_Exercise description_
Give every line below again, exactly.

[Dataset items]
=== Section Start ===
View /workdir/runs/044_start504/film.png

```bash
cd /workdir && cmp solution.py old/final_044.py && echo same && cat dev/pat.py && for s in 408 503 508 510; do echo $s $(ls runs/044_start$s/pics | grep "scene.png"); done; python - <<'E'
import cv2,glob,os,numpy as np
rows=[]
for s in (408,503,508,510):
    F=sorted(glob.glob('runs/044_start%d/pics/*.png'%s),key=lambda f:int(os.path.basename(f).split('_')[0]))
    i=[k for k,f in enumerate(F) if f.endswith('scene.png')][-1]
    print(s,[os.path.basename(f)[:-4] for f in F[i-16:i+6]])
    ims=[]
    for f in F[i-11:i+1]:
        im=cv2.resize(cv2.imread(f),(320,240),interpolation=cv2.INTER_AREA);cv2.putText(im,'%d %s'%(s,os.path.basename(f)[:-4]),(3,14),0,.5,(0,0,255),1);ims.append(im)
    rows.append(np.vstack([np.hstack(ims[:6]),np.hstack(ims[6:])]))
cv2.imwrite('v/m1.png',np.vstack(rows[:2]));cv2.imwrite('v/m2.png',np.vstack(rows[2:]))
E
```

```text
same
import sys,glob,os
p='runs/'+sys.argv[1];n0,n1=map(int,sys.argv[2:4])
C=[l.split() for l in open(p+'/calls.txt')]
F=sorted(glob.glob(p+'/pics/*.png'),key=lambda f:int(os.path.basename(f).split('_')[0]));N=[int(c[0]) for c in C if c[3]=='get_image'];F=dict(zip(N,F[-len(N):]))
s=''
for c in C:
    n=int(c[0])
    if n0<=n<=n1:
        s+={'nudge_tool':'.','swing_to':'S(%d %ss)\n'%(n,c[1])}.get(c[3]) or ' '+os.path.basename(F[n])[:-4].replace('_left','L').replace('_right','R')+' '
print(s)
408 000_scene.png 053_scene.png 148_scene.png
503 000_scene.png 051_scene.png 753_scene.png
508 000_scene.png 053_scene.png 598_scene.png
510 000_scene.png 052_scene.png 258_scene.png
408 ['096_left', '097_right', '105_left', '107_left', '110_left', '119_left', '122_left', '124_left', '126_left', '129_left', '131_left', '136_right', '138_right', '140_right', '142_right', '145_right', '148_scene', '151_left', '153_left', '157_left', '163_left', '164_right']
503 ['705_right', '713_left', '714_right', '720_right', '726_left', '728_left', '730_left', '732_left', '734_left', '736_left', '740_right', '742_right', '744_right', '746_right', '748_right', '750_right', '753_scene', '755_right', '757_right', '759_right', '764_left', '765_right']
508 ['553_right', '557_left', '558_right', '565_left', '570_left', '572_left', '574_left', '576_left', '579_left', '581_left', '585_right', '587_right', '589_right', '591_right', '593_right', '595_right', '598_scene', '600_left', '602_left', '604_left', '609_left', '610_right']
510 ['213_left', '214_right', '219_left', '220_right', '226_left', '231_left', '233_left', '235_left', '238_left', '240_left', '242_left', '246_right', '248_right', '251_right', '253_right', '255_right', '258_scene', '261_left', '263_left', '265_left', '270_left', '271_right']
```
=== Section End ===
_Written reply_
View /workdir/runs/044_start504/film.png

```bash
cd /workdir && cmp solution.py old/final_044.py && echo same && cat dev/pat.py && for s in 408 503 508 510; do echo $s $(ls runs/044_start$s/pics | grep "scene.png"); done; python - <<'E'
import cv2,glob,os,numpy as np
rows=[]
for s in (408,503,508,510):
    F=sorted(glob.glob('runs/044_start%d/pics/*.png'%s),key=lambda f:int(os.path.basename(f).split('_')[0]))
    i=[k for k,f in enumerate(F) if f.endswith('scene.png')][-1]
    print(s,[os.path.basename(f)[:-4] for f in F[i-16:i+6]])
    ims=[]
    for f in F[i-11:i+1]:
        im=cv2.resize(cv2.imread(f),(320,240),interpolation=cv2.INTER_AREA);cv2.putText(im,'%d %s'%(s,os.path.basename(f)[:-4]),(3,14),0,.5,(0,0,255),1);ims.append(im)
    rows.append(np.vstack([np.hstack(ims[:6]),np.hstack(ims[6:])]))
cv2.imwrite('v/m1.png',np.vstack(rows[:2]));cv2.imwrite('v/m2.png',np.vstack(rows[2:]))
E
```

```text
same
import sys,glob,os
p='runs/'+sys.argv[1];n0,n1=map(int,sys.argv[2:4])
C=[l.split() for l in open(p+'/calls.txt')]
F=sorted(glob.glob(p+'/pics/*.png'),key=lambda f:int(os.path.basename(f).split('_')[0]));N=[int(c[0]) for c in C if c[3]=='get_image'];F=dict(zip(N,F[-len(N):]))
s=''
for c in C:
    n=int(c[0])
    if n0<=n<=n1:
        s+={'nudge_tool':'.','swing_to':'S(%d %ss)\n'%(n,c[1])}.get(c[3]) or ' '+os.path.basename(F[n])[:-4].replace('_left','L').replace('_right','R')+' '
print(s)
408 000_scene.png 053_scene.png 148_scene.png
503 000_scene.png 051_scene.png 753_scene.png
508 000_scene.png 053_scene.png 598_scene.png
510 000_scene.png 052_scene.png 258_scene.png
408 ['096_left', '097_right', '105_left', '107_left', '110_left', '119_left', '122_left', '124_left', '126_left', '129_left', '131_left', '136_right', '138_right', '140_right', '142_right', '145_right', '148_scene', '151_left', '153_left', '157_left', '163_left', '164_right']
503 ['705_right', '713_left', '714_right', '720_right', '726_left', '728_left', '730_left', '732_left', '734_left', '736_left', '740_right', '742_right', '744_right', '746_right', '748_right', '750_right', '753_scene', '755_right', '757_right', '759_right', '764_left', '765_right']
508 ['553_right', '557_left', '558_right', '565_left', '570_left', '572_left', '574_left', '576_left', '579_left', '581_left', '585_right', '587_right', '589_right', '591_right', '593_right', '595_right', '598_scene', '600_left', '602_left', '604_left', '609_left', '610_right']
510 ['213_left', '214_right', '219_left', '220_right', '226_left', '231_left', '233_left', '235_left', '238_left', '240_left', '242_left', '246_right', '248_right', '251_right', '253_right', '255_right', '258_scene', '261_left', '263_left', '265_left', '270_left', '271_right']
```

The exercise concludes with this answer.